When we eventually find Vaas, he comes out of nowhere in a scripted ambush. He plants a knife in our shoulder, triggering a collapse and a hallucination. We're on a path of TVs, flashing with primal words of survival. “Fuck” and “kill” feature prominently, as you'd expect in a psychopath's vision. It's easy to forget that this isn't Vaas world, but Brody's own dream. It's one of obsession Vaas is pole-dancing to the right. You can see yourself having sex with his sister to the left - at least until a glitch in the dream replaces you with Vaas. And there, are the end of the path, is another Vaas. Underlit in all the colours by his Disco 2000 carpet of TV.
He grabs our gun and plants it on his head, ordering us to kill him. It's a callback to the beginning of the game, where he did the same thing to Brody's friend, before killing him. It's that moment of Bioshock, where choice is taken away. It's also not Vaas, as our friend's face glitches accusingly into his place.
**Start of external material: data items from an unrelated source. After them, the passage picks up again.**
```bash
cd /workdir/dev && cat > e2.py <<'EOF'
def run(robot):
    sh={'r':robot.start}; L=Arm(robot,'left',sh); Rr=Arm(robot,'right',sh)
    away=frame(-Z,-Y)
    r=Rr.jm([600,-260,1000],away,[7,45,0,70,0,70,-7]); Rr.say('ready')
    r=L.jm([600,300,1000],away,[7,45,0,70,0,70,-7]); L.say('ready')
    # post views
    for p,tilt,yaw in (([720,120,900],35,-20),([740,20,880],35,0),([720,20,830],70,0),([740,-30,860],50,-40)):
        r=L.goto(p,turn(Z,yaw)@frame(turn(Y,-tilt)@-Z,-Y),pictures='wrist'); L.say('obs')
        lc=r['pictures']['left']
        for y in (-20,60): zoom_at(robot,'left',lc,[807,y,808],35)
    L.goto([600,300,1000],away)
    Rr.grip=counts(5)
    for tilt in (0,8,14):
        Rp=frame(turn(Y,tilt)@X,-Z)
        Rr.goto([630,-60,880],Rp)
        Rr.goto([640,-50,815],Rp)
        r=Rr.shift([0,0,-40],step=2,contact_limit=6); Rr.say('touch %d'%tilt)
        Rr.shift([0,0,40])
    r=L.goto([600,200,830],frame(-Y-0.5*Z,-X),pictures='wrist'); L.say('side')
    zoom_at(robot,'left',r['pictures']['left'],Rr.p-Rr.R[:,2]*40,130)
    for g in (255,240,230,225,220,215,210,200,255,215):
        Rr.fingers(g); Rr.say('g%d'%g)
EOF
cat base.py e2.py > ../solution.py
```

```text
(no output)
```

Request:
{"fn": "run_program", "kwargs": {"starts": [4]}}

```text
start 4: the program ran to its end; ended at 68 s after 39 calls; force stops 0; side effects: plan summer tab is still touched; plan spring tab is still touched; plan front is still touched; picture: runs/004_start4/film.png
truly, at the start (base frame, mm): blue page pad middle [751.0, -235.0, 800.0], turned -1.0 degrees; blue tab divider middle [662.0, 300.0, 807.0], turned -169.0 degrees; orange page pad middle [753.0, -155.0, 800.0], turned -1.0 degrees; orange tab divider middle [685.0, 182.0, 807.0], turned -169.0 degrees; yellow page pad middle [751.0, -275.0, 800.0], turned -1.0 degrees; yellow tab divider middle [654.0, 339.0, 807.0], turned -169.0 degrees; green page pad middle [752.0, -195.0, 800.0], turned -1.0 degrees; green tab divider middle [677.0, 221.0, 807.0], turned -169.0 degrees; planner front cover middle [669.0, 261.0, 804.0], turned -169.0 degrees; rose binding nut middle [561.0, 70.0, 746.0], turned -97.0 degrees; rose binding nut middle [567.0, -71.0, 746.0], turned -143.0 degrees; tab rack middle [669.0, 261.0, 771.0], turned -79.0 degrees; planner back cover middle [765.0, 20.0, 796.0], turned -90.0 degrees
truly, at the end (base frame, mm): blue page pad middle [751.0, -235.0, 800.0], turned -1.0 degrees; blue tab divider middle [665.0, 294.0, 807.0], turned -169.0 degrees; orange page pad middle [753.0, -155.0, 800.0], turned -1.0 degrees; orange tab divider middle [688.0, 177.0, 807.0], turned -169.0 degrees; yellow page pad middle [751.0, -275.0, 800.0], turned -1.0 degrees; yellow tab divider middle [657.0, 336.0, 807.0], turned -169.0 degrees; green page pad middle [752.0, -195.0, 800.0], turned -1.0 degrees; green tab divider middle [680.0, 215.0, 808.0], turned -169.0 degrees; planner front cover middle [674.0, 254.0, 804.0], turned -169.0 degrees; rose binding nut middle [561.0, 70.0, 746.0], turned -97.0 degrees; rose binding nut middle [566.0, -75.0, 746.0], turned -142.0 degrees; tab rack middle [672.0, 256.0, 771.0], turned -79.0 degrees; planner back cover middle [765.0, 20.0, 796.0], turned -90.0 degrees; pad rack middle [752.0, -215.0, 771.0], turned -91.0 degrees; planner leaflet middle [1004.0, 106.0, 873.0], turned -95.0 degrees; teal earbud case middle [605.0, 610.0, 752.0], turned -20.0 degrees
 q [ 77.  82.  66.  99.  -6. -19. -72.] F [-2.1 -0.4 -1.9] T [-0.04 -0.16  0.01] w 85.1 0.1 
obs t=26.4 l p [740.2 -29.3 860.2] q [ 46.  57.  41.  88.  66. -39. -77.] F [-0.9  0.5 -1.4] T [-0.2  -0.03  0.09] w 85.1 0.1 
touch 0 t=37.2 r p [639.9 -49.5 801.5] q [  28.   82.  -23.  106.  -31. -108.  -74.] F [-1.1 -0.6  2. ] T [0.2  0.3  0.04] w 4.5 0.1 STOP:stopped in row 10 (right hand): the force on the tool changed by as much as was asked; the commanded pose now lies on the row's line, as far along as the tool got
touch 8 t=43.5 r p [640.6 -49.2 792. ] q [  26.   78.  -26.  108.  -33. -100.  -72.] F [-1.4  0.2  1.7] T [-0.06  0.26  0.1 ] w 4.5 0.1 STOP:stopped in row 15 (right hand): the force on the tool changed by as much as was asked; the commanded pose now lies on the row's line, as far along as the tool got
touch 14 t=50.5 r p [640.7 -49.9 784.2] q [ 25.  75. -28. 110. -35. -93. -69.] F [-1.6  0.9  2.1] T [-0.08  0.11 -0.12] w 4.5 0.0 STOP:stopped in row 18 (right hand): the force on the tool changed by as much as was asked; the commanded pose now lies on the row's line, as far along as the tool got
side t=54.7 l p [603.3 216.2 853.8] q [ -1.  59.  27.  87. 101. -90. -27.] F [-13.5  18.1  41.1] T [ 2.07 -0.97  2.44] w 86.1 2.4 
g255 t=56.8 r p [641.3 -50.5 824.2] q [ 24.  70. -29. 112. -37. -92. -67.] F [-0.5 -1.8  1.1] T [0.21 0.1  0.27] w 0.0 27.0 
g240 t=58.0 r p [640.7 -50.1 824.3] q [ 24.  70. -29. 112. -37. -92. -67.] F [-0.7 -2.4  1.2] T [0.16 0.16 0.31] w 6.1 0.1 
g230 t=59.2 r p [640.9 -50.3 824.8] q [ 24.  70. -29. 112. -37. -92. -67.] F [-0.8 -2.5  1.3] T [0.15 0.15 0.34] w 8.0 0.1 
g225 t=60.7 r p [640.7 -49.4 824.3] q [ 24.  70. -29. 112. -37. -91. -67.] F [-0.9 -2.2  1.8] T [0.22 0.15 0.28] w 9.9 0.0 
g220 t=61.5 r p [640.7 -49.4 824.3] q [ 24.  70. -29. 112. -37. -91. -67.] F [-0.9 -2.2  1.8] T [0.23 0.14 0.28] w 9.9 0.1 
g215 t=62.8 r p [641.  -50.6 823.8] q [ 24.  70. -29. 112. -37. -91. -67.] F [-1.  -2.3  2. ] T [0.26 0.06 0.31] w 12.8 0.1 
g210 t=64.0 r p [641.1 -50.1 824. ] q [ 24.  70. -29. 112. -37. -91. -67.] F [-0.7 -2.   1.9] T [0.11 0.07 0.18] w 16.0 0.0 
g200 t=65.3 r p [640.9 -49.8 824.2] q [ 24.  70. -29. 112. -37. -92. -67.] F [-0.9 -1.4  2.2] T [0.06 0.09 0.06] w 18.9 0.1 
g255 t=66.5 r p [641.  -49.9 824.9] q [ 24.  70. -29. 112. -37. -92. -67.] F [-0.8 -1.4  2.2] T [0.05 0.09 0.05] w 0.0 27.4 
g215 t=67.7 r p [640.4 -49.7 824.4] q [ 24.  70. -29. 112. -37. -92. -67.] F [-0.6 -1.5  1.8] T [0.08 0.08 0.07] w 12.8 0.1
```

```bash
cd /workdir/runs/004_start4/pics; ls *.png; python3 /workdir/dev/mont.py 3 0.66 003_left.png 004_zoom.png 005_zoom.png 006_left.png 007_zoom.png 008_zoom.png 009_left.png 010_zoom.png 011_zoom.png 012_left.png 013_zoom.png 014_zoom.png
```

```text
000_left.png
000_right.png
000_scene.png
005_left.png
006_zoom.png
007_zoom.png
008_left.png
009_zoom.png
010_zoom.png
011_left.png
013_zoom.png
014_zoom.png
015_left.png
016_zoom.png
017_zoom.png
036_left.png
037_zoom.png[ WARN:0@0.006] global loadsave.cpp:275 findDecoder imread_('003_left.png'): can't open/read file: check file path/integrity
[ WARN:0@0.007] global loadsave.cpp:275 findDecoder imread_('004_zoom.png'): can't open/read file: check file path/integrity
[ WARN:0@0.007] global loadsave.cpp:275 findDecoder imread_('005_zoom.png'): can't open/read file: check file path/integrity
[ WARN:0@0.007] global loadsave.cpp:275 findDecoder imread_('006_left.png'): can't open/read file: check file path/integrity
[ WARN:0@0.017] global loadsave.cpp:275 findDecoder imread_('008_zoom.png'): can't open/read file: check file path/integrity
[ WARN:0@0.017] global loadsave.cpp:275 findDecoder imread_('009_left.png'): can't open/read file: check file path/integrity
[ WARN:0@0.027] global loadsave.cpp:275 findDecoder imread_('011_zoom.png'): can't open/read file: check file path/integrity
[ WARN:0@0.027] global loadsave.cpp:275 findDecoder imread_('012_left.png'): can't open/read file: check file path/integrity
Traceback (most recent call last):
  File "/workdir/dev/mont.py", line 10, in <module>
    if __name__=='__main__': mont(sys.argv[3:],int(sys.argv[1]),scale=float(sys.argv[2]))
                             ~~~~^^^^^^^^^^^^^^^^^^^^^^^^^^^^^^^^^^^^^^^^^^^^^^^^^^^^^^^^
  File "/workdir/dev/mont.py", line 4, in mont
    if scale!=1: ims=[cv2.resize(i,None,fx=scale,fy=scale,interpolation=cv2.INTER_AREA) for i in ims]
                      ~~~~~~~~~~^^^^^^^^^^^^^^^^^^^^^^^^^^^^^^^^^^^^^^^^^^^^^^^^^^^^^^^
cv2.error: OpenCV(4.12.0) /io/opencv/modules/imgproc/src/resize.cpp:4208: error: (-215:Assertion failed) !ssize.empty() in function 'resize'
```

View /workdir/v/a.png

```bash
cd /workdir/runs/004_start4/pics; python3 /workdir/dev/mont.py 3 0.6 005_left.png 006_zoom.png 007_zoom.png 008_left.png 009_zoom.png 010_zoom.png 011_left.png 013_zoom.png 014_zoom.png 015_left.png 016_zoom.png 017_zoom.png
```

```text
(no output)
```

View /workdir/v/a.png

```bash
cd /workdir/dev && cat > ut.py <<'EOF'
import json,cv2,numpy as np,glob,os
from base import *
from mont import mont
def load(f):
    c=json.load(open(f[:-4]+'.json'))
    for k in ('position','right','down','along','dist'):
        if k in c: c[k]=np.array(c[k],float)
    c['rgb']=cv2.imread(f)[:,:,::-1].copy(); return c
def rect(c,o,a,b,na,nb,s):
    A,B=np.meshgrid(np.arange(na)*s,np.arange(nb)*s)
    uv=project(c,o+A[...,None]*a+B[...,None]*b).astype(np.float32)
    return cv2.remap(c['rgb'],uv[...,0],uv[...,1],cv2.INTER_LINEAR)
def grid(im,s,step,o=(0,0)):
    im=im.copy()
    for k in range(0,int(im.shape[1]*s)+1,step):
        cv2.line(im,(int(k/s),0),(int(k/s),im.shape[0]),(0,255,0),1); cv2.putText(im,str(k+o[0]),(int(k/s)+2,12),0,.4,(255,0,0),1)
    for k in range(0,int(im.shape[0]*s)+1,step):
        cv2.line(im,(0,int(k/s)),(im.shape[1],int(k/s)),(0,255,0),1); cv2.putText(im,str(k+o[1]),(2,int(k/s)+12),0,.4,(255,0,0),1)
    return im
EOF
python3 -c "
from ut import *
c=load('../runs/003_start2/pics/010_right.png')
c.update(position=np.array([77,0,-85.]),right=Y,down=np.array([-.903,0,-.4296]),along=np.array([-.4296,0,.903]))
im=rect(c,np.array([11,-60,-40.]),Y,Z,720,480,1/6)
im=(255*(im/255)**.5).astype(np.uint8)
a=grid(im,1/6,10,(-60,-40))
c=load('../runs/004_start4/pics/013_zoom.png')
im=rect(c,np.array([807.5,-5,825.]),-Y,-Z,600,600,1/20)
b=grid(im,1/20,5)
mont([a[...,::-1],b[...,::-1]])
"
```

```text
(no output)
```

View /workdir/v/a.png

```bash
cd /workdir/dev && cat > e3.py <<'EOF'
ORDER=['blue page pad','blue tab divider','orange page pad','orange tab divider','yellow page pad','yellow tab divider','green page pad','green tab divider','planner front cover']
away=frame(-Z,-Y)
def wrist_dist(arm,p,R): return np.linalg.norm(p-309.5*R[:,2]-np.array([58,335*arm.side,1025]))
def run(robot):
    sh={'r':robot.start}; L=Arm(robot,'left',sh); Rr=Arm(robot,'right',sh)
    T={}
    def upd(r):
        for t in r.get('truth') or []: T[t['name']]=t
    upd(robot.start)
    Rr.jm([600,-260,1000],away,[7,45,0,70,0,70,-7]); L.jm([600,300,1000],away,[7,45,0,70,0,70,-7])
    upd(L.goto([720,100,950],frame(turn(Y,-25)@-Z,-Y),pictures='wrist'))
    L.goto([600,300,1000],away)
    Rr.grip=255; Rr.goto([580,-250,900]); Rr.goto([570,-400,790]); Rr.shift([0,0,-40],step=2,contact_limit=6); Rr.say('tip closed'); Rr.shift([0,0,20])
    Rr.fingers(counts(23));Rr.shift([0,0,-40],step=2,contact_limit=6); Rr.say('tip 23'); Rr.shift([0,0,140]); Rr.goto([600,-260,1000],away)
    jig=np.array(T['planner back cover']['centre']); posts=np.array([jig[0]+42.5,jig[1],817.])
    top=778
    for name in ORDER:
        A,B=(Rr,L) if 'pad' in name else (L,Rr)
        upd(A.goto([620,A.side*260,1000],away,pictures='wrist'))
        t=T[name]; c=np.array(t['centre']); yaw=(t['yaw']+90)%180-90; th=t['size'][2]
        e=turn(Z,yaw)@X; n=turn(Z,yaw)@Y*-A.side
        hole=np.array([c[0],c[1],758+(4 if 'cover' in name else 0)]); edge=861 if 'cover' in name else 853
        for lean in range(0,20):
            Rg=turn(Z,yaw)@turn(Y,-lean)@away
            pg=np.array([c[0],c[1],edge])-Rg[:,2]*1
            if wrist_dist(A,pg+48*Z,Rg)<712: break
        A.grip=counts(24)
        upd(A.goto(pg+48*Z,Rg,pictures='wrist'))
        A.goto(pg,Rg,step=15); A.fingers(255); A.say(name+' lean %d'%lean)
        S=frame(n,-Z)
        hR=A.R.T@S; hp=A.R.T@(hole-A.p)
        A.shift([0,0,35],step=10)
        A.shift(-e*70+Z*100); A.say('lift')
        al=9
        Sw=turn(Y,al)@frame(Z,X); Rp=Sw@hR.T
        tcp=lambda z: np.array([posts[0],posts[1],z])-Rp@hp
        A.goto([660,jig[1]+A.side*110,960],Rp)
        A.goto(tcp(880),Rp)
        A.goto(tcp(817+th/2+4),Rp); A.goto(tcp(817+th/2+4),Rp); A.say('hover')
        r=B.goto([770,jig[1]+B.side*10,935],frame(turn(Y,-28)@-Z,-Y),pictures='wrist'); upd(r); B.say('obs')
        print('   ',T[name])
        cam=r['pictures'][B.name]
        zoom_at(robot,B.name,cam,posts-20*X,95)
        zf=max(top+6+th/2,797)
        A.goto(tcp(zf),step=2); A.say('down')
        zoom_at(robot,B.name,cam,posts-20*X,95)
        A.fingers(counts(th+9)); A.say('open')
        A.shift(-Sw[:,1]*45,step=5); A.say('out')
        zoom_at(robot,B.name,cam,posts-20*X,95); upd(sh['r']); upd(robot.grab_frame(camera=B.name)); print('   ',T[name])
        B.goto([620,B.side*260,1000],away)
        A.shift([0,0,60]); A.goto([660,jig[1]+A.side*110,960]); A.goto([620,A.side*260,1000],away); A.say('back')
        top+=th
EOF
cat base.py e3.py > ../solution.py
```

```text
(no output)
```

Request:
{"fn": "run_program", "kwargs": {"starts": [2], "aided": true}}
That's the end of the demo. Far Cry 3 looks like its taken on board some feedback from the last game (yes, there is fast travel, no, the guns don't jam), and added an entirely unexpected element of intelligence and layered narrative. Just one thing - if this turns out to pull a Buffy or an Estacado, where you're not sure if Brody's in a mental asylum or not, we won't be happy. But Yohalem inspires confidence. “One of the biggest pleasures in telling a story is playing with the audience's expectations, and pulling the rug from under their feet. And there are going to be some pretty big rugs in Far Cry 3.”